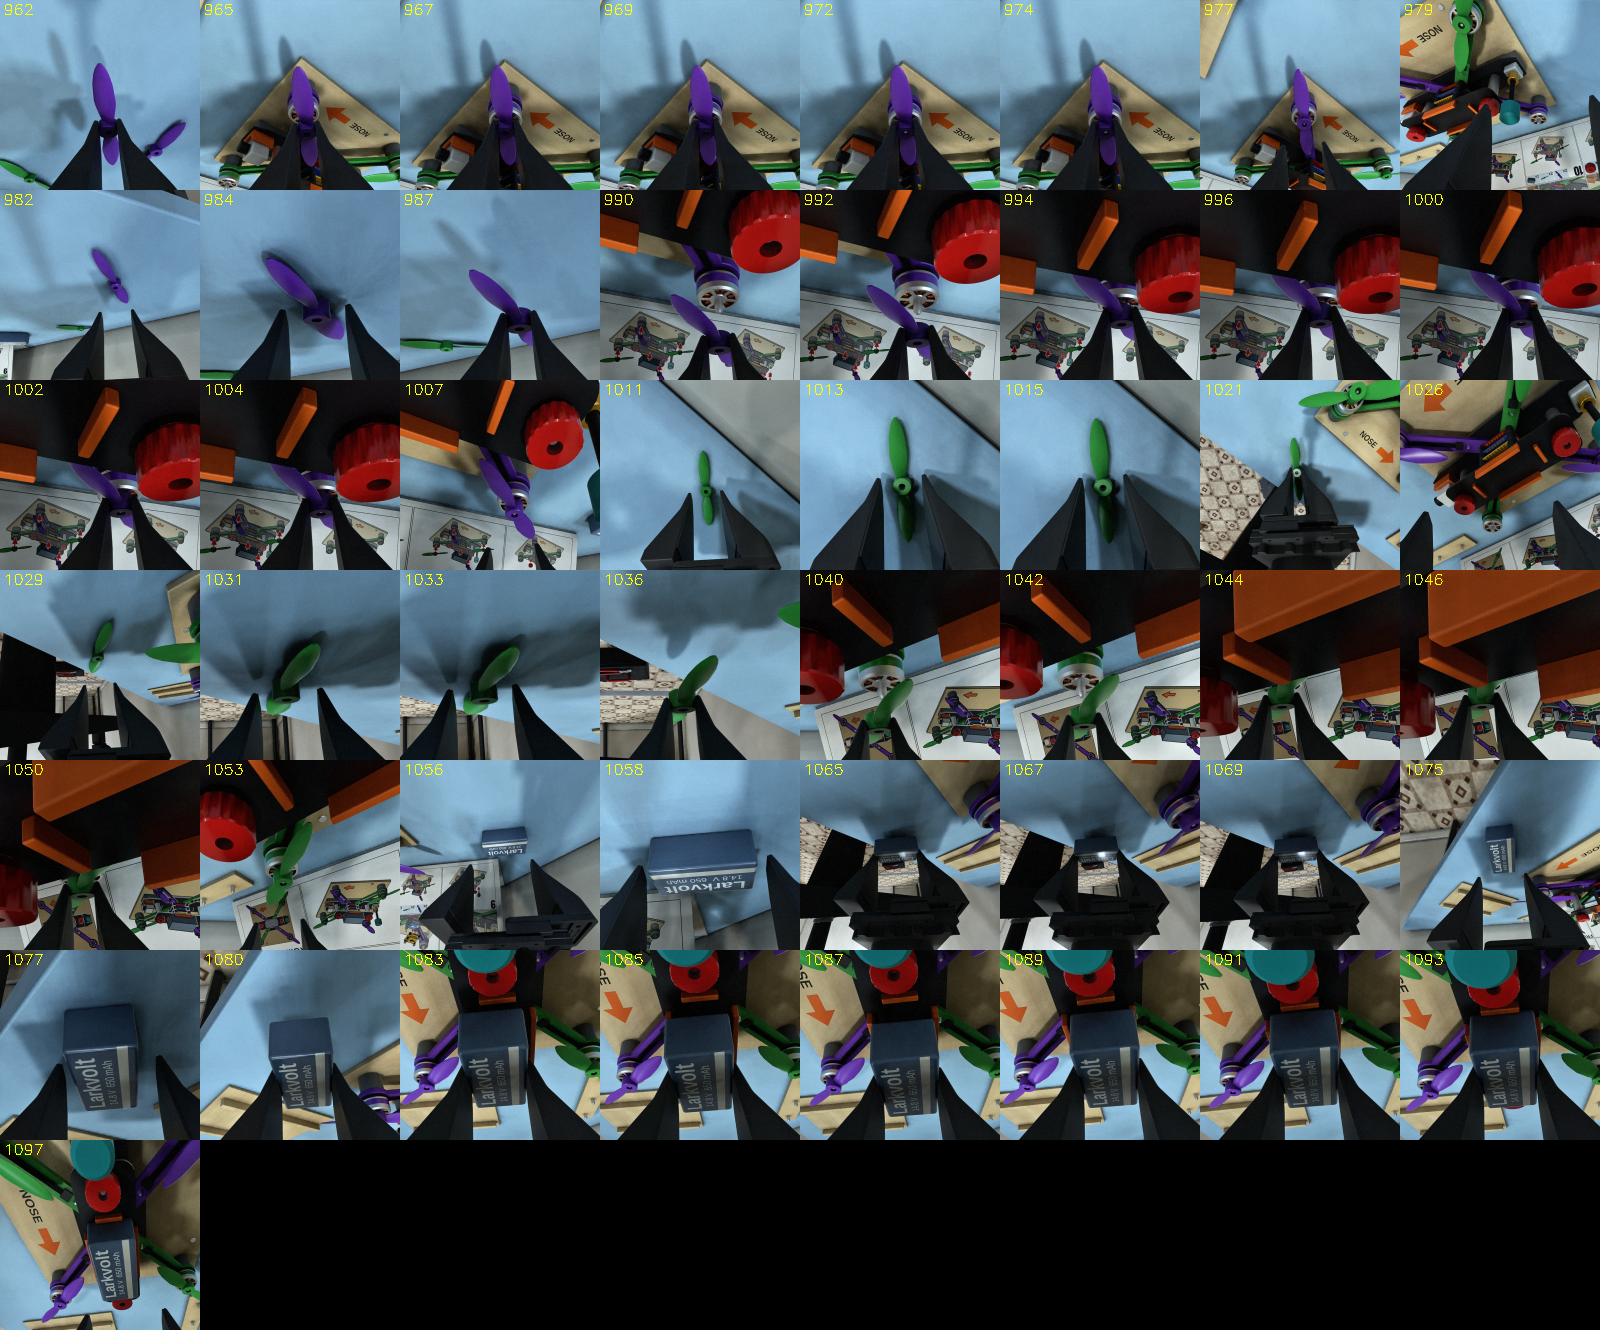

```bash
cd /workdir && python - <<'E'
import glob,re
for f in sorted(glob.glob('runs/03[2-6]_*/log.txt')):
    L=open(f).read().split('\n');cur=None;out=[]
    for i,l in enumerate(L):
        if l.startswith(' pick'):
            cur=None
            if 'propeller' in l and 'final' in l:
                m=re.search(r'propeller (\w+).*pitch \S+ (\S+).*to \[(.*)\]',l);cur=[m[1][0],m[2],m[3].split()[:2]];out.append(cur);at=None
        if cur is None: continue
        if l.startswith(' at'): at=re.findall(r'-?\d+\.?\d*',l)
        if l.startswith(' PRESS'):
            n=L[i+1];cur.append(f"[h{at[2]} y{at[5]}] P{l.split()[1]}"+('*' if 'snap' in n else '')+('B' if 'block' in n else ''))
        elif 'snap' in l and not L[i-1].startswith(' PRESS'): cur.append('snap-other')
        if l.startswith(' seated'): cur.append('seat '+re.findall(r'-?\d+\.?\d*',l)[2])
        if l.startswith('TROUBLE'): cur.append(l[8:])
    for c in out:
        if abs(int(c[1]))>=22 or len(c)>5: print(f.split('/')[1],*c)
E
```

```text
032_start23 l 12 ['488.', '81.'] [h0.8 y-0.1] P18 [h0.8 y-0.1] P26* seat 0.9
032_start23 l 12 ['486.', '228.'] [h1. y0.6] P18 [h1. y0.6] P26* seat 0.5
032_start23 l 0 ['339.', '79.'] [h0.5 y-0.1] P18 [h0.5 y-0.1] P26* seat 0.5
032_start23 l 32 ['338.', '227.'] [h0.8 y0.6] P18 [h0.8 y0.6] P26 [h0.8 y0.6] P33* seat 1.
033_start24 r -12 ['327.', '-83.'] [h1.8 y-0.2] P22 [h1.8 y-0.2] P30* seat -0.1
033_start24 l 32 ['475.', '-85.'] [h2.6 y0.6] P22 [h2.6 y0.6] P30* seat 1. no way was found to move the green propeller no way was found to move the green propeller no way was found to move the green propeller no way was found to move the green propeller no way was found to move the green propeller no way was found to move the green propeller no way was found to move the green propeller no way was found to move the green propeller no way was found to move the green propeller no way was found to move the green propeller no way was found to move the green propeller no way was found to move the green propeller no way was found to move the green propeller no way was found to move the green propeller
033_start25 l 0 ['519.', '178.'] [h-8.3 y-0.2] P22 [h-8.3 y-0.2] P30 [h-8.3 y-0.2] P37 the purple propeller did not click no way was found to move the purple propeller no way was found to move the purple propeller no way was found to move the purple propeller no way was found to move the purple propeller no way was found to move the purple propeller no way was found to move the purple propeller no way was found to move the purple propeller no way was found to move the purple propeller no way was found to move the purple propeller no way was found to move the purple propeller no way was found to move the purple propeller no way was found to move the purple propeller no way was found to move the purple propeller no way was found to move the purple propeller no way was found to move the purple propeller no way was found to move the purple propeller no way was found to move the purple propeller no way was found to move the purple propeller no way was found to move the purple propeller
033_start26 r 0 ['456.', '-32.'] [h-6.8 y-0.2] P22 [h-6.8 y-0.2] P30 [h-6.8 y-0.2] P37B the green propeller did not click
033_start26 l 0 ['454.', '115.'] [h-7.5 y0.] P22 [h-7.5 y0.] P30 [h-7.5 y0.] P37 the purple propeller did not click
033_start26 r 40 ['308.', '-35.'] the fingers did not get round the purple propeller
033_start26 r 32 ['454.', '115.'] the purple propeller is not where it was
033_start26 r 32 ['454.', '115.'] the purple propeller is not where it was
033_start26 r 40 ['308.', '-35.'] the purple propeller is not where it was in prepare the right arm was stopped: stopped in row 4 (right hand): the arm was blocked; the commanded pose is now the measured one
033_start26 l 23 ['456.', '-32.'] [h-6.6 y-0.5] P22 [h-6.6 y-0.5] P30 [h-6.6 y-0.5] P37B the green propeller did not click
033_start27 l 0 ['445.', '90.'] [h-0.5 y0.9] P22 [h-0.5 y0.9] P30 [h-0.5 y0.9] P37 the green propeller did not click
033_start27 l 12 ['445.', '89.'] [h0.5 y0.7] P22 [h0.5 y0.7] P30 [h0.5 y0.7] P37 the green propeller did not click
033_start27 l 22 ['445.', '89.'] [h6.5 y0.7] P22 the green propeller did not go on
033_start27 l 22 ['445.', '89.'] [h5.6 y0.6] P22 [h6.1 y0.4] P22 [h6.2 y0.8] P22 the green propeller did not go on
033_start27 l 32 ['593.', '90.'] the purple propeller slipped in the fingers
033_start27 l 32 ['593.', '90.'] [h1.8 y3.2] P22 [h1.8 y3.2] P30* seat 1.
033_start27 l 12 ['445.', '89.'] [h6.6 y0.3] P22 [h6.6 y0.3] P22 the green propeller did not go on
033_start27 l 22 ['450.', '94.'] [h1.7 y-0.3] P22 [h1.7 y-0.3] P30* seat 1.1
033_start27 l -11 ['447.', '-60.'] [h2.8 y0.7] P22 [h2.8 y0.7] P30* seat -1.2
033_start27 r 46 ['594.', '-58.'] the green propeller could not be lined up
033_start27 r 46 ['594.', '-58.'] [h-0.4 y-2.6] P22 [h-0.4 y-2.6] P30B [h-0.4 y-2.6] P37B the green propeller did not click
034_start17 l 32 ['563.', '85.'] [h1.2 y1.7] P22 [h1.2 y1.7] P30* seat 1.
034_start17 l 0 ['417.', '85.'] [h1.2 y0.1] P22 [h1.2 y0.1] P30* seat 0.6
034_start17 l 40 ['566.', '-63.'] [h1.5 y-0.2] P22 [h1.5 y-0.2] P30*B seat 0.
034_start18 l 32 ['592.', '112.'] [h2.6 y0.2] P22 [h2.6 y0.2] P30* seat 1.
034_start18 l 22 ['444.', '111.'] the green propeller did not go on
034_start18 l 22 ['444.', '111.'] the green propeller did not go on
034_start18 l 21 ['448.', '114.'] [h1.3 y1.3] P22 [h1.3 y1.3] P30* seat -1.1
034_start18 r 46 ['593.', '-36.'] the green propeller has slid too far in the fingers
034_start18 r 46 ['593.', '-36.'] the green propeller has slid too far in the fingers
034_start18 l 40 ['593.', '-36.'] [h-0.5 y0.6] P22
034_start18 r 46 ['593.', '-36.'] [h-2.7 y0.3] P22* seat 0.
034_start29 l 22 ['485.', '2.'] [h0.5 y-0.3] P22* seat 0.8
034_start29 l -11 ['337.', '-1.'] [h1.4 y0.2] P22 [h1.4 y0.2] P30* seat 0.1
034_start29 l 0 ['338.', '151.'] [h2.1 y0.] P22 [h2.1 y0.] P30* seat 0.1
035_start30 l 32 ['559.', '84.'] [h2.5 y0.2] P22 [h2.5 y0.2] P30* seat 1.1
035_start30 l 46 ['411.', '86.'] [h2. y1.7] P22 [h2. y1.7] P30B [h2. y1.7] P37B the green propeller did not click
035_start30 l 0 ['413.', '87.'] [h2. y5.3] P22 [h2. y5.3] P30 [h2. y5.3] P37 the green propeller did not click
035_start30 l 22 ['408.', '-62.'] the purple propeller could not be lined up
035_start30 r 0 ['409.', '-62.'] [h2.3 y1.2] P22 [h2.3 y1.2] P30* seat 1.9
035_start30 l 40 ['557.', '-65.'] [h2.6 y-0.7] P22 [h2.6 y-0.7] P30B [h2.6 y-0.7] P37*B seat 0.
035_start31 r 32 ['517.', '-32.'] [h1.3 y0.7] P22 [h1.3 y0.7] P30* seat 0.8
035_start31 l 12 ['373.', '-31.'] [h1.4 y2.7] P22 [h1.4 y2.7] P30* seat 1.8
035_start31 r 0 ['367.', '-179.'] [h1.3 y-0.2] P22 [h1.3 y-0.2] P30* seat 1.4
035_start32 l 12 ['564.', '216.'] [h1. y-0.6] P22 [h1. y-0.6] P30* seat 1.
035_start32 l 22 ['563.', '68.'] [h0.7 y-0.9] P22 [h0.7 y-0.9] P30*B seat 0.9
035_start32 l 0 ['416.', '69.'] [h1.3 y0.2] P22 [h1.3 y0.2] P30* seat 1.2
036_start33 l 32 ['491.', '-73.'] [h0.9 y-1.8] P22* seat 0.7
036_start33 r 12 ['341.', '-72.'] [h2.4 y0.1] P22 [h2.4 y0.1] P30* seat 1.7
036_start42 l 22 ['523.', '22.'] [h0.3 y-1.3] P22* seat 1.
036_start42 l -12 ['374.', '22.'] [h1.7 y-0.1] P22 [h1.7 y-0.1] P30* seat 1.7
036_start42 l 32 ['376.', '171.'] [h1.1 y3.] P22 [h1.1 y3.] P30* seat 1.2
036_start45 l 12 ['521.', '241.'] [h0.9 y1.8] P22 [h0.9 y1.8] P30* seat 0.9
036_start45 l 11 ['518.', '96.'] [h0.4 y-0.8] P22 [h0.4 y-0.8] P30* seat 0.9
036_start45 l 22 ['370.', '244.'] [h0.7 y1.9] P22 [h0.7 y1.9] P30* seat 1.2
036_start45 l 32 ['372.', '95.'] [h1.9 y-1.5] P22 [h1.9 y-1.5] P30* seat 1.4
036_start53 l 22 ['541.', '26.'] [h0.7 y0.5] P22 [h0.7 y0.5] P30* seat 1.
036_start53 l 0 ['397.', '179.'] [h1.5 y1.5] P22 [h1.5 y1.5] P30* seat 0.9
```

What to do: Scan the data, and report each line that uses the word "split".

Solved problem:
    L=open(f).read().split('\n');cur=None;out=[]
                m=re.search(r'propeller (\w+).*pitch \S+ (\S+).*to \[(.*)\]',l);cur=[m[1][0],m[2],m[3].split()[:2]];out.append(cur);at=None
            n=L[i+1];cur.append(f"[h{at[2]} y{at[5]}] P{l.split()[1]}"+('*' if 'snap' in n else '')+('B' if 'block' in n else ''))
        if abs(int(c[1]))>=22 or len(c)>5: print(f.split('/')[1],*c)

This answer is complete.